Virtual Patient

The Virtual Patient

FAITH T. FITZGERALD, MD

As a teacher of medical students and residents in an academic medical center hospital, I am more and more concerned about the increasing distance placed between patients and those who are learning to be doctors. This results in large part from forces that, taken together, place a disproportionate premium on efficiency in our teaching hospitals.

THE TYRANNY OF EFFICIENCY

The managed care emphasis on efficiency has led to an iniquitous celebration of "rapid through-put," in which the contact time between patients and physicians—and especially student physicians—is markedly diminished. This is evident both on the wards and in ambulatory care settings. Economic pressures, such as those created by the requirement that teaching faculty generate as much clinical income as possible, decrease the time these physicians are able to spend with patients and students. Expanding regulatory mandates for medical school and residency training curricula (and objective documentation of knowledge and skills by written or practical examinations) increase the time demands on students, residents, and their teachers.

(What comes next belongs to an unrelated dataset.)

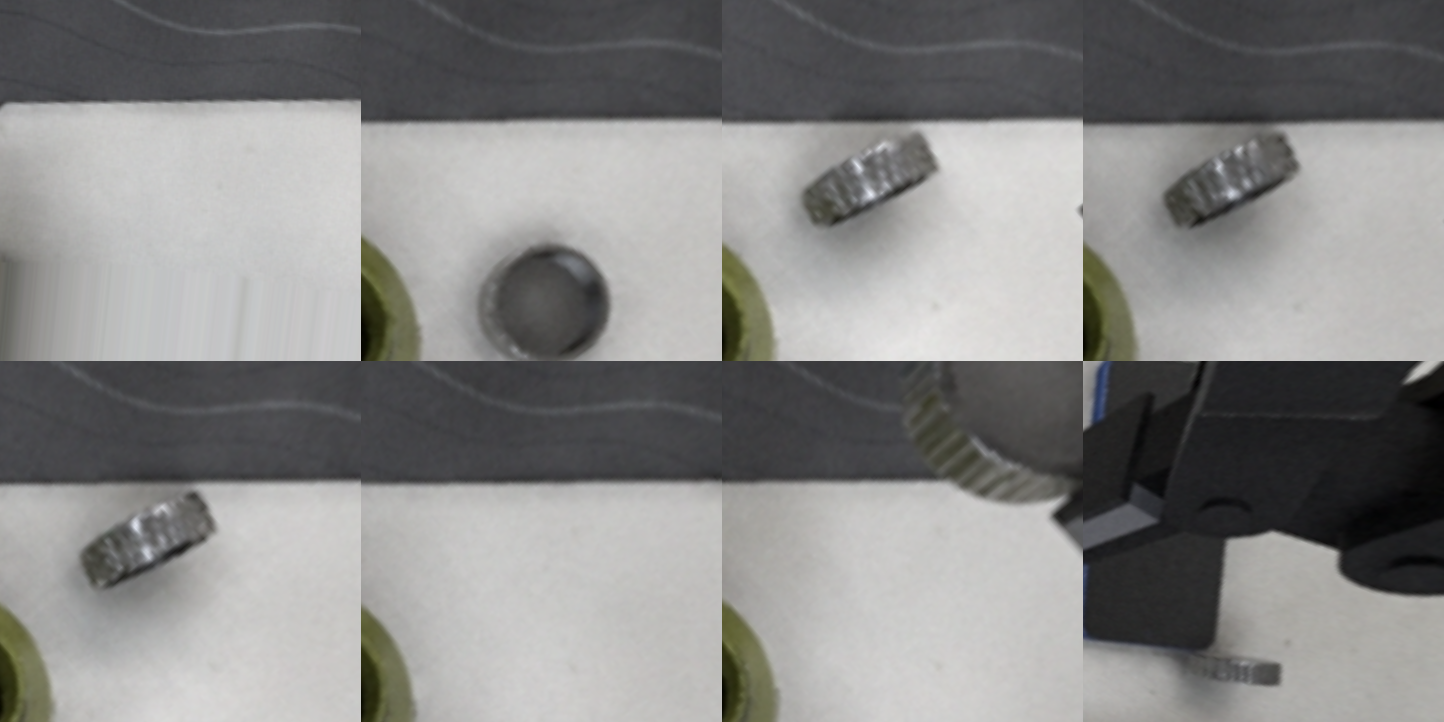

Finally, perhaps the biggest obstacles to achieving efficiency in medicine are the patients themselves. Any system works most efficiently when all parts of the system behave as expected. The unfortunate reality is that sick people and their families are notoriously likely to be complex, emotional, time-consuming, and unpredictable. They are unlikely to correspond exactly to the abstract "patient with X affliction" described in textbooks and on examinations—or even to the "representative" average patient of the carefully analyzed cohort-based studies that are evidence-based medicine. Patients are not "efficient."

WHERE ARE THE PATIENTS?

Attempts on the part of educational institutions to respond to these forces have led to a flurry of "innovative" educational programs that circumnavigate the very objects of medical education—the patients. Both care facilities and medical education increasingly emphasize the use of representative avatars (laboratory results, images, echocardiograms, and so forth), what I call "virtual patients," as data sources superior to the patients themselves, with all their disturbing unreliability and changeableness.

"Standardized patients" (actors), or even mannequins, are used to teach and evaluate the students' history taking and physical examination skills. In addition, the very structure and content of a patient's history and physical examination may be determined more by the programming of hospital or office electronic information systems than by the patient's own words, findings, and needs. Bedside teaching in busy centers is close to nonexistent. Discussions of interesting cases are now held in small rooms; it is far more efficient.

Physical diagnosis is an atavism, supplanted by technology. Most highly trusted are images (MRI and CT scans, sonograms, etc). This is something of a puzzle to me, since these images are read by radiologist diagnosticians in much the same expert way that an experienced bedside clinician used to "read" the body of the patient—yet the images have much more credibility. Why? Modern imaging interpretation is, in fact, physical diagnosis à l'intérieur, except that it is done in dark rooms without the benefit of integrative histories and knowledge of the patient as a person.

At the heart of my disquietude with the "virtual patients," particularly their use in teaching medical students, is the unspoken but clearly evident implication that real patients are less valuable in medical education than are these many reflections, paraphenomena, and simulations. How shall my students experience the things that cannot be taught but only learned through the sometimes inconvenient, potentially time-consuming, often uncertain, emotionally disquieting, and generally non-remunerative interactions with real patients: the subtleties of historical exploration, physical finding integration, the clues offered by verbal and nonverbal communication, and the immense value of the physician himself or herself as a diagnostic and therapeutic instrument?